At present, one of the main priorities for analysts is creating more sustainable and environmentally friendly methods for pharmaceutical analysis. In this context, three innovative spectrophotometric techniques, using tri-colored (green, blue, and white), were optimized and developed to simultaneously assess two antihypertensive drugs, Nebivolol hydrochloride (NEB) and Valsartan (VAL), in the presence of synthetic precursor impurity of Valsartan (Valsartan Desvaleryl, VAL-D), which is the main acidic degradation product. The methods employed, including the double divisor-ratio spectra derivative spectrophotometric method, the dual-wavelength in ratio spectrum method, and the H-point derivative ratio method, displayed a good linear range of 2.5-70 µg/mL, 10-50 µg/mL, and 10-70 µg/mL for NEB, VAL, and VAL-D, respectively. Assessment of greenness was implemented to the established methods using the analytical Eco-Scale scoring, analytical greenness metric (AGREE), and the green analytical process index (GAPI).
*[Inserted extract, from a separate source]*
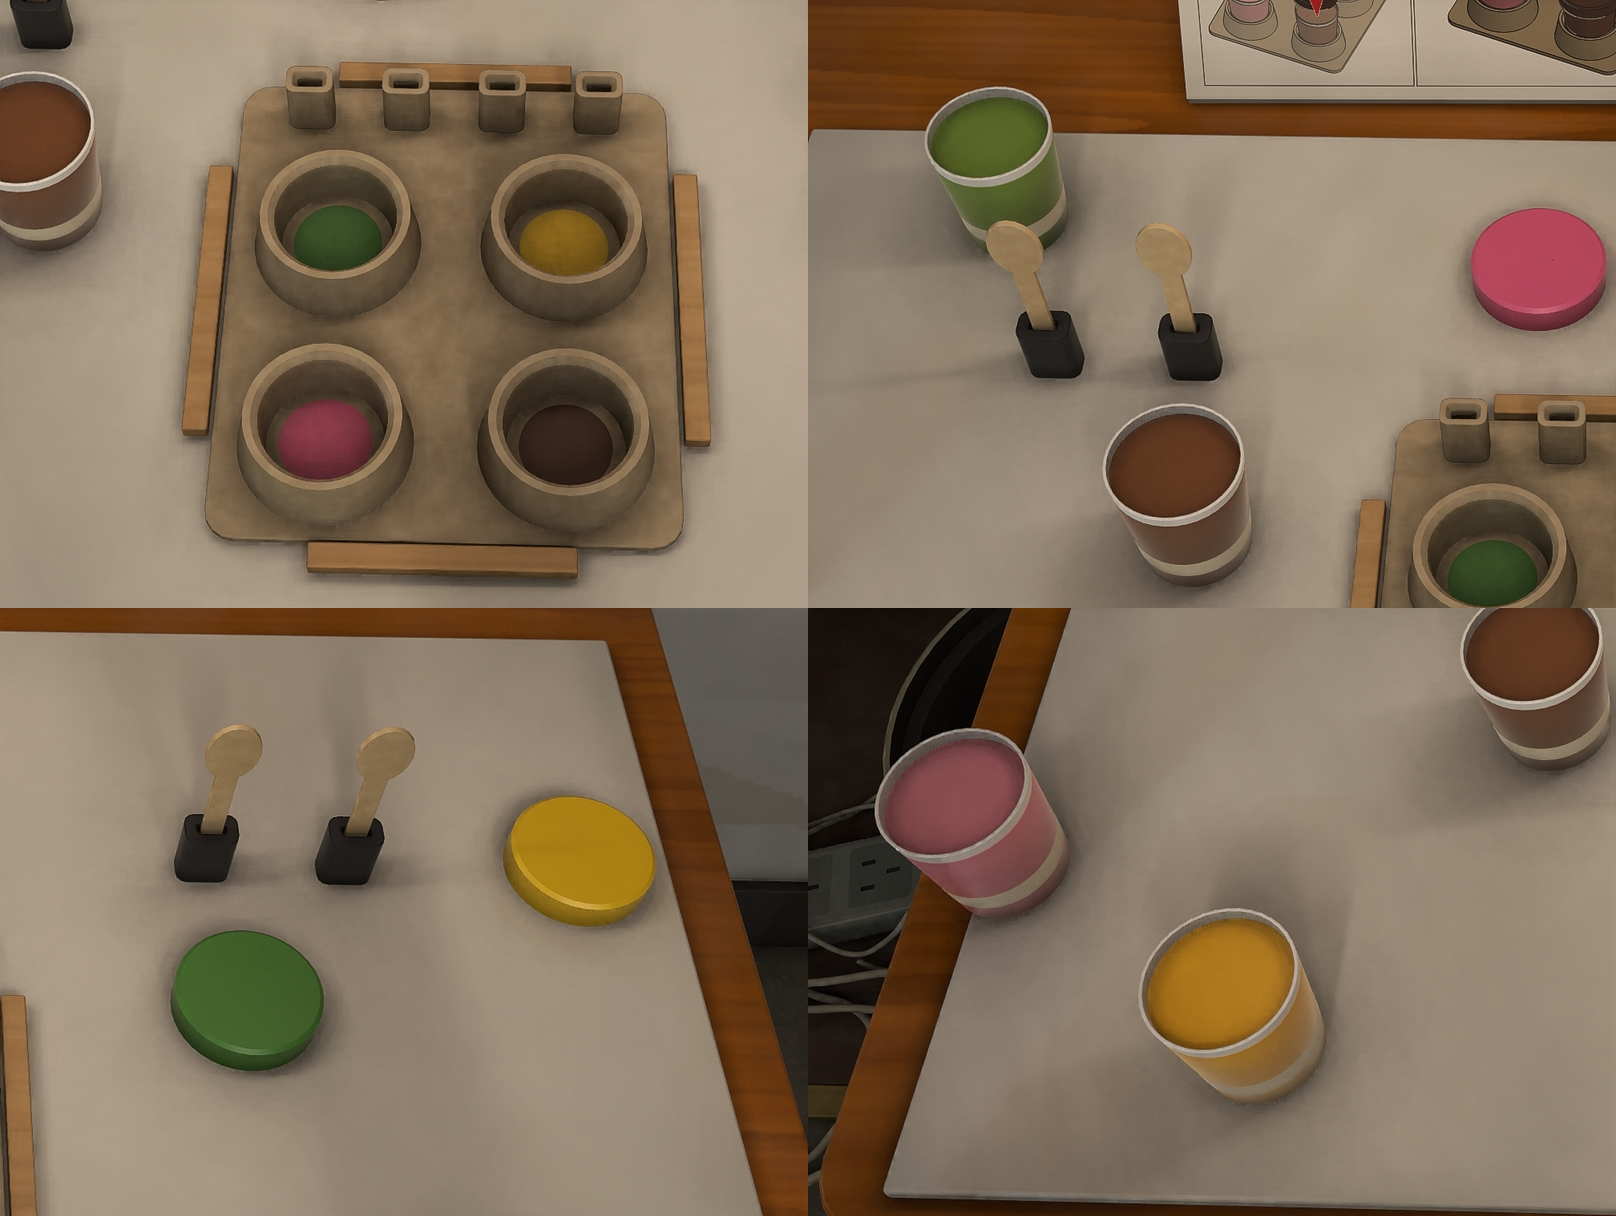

The concepts of blueness assessment using the recently introduced Blue Applicability Grade Index (BAGI tool) and whiteness assessment using the Red Green Blue 12 (RGB 12 tool) were also applied. The proposed methods were validated as per ICH guidelines and verified to be accurate. Statistical analysis was performed to ensure the validity of methods concerning published methods.